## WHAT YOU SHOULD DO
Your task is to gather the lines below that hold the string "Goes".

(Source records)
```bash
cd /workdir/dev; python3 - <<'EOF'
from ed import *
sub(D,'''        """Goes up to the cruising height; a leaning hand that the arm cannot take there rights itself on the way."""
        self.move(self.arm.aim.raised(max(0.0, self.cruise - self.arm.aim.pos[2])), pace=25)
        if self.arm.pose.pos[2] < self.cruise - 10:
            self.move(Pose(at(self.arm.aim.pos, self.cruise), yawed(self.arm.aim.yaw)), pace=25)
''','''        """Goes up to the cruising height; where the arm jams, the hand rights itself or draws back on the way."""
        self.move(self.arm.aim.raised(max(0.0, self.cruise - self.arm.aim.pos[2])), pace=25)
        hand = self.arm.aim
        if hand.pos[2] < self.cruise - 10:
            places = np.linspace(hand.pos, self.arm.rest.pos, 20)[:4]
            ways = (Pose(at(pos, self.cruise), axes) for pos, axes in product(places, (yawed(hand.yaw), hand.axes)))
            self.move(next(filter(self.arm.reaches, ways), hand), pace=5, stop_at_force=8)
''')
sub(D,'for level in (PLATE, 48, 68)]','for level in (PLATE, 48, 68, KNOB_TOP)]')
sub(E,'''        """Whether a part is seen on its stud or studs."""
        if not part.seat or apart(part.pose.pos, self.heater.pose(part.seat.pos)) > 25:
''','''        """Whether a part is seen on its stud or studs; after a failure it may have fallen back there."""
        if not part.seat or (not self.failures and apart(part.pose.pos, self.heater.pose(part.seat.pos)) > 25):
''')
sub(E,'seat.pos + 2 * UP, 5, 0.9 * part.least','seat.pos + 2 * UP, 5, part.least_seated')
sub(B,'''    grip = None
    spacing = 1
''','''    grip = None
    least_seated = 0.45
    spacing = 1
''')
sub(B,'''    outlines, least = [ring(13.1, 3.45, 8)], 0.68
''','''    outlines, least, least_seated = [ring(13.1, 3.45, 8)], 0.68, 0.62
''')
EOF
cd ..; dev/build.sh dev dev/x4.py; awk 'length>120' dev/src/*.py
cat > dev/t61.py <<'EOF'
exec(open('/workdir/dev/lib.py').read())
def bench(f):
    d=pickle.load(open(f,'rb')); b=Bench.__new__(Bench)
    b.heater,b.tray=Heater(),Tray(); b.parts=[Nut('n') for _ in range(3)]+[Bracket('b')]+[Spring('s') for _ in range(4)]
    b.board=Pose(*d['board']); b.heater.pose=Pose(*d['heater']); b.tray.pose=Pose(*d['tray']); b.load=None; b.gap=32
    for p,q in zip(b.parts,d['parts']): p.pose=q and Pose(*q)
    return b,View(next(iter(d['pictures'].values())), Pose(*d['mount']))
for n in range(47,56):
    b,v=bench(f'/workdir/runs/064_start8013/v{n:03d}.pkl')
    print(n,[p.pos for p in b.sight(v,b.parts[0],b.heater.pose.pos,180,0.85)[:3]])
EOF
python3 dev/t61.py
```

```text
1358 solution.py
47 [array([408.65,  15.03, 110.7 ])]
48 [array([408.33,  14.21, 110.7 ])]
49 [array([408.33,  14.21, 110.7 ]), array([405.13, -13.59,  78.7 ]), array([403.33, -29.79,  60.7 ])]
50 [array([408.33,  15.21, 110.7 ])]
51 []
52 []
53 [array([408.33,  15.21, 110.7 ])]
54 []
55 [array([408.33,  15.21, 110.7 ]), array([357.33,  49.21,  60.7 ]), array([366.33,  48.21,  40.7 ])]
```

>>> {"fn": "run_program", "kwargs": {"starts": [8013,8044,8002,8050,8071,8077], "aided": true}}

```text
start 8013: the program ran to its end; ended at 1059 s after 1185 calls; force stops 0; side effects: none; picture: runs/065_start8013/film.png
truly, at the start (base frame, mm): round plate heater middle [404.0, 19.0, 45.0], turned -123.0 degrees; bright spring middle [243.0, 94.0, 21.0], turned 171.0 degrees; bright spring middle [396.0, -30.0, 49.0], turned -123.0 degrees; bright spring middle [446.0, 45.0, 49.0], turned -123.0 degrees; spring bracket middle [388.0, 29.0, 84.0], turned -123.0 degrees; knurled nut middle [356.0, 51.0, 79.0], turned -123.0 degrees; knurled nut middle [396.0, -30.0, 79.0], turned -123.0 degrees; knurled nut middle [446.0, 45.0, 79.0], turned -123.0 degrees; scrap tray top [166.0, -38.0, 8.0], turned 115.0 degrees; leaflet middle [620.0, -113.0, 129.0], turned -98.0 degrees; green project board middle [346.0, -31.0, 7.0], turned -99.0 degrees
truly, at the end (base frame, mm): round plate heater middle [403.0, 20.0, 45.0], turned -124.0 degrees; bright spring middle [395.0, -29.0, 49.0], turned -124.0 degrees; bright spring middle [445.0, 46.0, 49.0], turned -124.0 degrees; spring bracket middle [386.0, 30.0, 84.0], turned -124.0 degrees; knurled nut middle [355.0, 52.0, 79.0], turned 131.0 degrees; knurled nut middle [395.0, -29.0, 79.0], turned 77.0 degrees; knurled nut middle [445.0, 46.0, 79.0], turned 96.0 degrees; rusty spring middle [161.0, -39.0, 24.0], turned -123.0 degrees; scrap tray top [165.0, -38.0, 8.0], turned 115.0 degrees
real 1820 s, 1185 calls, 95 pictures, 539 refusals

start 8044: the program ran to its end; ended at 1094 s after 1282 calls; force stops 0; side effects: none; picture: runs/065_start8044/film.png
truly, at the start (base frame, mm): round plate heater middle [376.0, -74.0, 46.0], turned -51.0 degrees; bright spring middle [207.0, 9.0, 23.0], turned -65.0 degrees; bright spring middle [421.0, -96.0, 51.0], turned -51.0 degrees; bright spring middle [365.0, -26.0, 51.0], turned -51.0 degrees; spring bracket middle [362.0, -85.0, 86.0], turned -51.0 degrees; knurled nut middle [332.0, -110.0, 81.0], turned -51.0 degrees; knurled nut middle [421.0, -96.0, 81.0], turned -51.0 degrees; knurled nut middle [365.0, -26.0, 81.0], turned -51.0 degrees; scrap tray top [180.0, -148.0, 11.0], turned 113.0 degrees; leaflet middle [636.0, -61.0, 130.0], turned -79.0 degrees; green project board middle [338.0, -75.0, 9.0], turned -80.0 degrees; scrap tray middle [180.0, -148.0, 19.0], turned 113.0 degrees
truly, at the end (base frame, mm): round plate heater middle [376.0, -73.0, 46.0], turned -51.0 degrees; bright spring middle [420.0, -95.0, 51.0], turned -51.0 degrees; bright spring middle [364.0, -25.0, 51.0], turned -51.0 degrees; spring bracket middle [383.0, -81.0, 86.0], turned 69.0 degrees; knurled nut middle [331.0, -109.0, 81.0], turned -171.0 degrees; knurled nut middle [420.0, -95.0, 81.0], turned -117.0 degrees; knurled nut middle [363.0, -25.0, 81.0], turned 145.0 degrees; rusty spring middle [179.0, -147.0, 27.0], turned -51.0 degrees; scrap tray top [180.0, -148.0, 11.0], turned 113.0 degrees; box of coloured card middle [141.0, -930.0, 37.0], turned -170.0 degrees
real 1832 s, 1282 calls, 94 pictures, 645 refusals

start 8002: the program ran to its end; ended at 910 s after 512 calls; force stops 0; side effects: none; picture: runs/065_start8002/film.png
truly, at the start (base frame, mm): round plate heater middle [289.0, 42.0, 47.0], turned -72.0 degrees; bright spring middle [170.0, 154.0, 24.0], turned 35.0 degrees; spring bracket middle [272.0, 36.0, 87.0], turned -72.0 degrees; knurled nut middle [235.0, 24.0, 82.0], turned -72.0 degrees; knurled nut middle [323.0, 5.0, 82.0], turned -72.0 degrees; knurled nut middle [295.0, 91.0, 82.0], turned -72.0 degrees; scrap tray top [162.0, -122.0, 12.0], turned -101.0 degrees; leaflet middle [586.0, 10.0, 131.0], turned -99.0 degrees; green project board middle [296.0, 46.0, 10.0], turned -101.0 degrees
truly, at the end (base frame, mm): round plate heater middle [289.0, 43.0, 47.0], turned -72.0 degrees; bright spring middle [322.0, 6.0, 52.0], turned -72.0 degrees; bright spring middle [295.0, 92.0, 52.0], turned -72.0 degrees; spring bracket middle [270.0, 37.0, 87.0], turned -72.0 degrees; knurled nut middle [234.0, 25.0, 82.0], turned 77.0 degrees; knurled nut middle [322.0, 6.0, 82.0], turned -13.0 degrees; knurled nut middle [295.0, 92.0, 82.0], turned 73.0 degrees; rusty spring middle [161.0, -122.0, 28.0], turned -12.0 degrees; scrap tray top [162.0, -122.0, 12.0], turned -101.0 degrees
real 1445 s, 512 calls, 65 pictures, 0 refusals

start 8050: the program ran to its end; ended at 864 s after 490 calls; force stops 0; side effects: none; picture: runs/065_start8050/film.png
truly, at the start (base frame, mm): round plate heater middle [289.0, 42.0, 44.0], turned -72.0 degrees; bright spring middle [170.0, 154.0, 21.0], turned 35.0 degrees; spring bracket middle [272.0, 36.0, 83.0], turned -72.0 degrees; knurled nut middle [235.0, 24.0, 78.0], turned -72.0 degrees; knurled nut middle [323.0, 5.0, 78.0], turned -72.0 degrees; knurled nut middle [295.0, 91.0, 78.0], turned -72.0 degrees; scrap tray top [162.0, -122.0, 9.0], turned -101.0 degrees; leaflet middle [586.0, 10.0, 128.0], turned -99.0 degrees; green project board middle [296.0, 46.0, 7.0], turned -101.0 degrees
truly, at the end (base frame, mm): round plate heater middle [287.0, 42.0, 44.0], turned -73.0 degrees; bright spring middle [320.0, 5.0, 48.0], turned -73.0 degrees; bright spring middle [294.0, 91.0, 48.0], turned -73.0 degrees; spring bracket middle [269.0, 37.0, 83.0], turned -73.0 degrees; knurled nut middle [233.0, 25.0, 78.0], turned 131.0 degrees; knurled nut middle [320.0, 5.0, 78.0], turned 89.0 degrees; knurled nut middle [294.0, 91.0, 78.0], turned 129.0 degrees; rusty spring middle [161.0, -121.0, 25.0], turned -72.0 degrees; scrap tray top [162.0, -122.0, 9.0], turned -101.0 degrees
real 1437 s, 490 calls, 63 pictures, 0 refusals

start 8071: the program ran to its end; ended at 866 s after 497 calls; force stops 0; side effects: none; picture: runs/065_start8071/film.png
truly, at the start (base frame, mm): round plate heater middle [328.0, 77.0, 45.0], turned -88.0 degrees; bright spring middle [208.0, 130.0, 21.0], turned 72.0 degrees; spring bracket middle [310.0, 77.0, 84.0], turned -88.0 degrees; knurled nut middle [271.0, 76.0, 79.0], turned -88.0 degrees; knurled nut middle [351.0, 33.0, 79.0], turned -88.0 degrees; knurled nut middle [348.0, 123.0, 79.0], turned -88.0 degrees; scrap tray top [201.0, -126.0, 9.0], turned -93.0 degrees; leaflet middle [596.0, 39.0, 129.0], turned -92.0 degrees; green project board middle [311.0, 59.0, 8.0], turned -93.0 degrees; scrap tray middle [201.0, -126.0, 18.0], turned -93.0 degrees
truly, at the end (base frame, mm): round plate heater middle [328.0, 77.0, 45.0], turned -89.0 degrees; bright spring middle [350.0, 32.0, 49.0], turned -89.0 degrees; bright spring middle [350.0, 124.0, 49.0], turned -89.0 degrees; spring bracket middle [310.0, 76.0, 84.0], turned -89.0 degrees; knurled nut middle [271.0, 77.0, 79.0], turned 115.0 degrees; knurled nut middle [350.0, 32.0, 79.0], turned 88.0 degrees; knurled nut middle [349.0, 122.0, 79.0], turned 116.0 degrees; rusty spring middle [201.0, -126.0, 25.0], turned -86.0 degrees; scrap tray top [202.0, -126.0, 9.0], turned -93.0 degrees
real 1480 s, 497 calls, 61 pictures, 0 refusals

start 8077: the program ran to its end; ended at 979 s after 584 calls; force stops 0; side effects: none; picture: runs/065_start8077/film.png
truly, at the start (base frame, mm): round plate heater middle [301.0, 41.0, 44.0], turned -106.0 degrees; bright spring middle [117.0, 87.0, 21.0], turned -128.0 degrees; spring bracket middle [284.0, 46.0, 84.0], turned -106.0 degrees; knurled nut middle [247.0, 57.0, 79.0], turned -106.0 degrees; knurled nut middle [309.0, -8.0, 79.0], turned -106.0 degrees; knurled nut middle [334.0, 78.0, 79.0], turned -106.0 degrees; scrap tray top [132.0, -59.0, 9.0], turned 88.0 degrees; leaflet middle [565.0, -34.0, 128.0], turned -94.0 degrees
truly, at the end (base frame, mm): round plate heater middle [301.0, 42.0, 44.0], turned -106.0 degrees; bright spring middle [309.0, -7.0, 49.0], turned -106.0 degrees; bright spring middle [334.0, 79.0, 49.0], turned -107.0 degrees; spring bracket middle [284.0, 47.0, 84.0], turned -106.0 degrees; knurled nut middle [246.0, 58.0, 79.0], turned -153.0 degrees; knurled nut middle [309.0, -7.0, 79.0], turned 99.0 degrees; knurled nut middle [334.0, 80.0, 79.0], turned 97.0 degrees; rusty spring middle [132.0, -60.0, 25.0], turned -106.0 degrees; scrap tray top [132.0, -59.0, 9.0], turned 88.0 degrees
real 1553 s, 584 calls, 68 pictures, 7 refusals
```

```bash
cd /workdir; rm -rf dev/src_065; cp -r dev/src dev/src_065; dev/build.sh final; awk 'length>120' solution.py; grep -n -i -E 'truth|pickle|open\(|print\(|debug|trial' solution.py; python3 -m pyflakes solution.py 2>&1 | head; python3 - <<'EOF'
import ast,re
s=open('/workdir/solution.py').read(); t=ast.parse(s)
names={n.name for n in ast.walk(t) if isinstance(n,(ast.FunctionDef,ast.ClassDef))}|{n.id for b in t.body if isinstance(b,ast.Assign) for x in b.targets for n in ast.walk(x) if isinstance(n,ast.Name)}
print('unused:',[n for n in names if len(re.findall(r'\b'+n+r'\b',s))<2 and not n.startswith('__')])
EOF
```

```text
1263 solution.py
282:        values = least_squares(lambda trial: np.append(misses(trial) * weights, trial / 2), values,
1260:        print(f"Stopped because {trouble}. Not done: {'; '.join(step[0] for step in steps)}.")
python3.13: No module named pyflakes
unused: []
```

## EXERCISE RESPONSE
sub(D,'''        """Goes up to the cruising height; a leaning hand that the arm cannot take there rights itself on the way."""
''','''        """Goes up to the cruising height; where the arm jams, the hand rights itself or draws back on the way."""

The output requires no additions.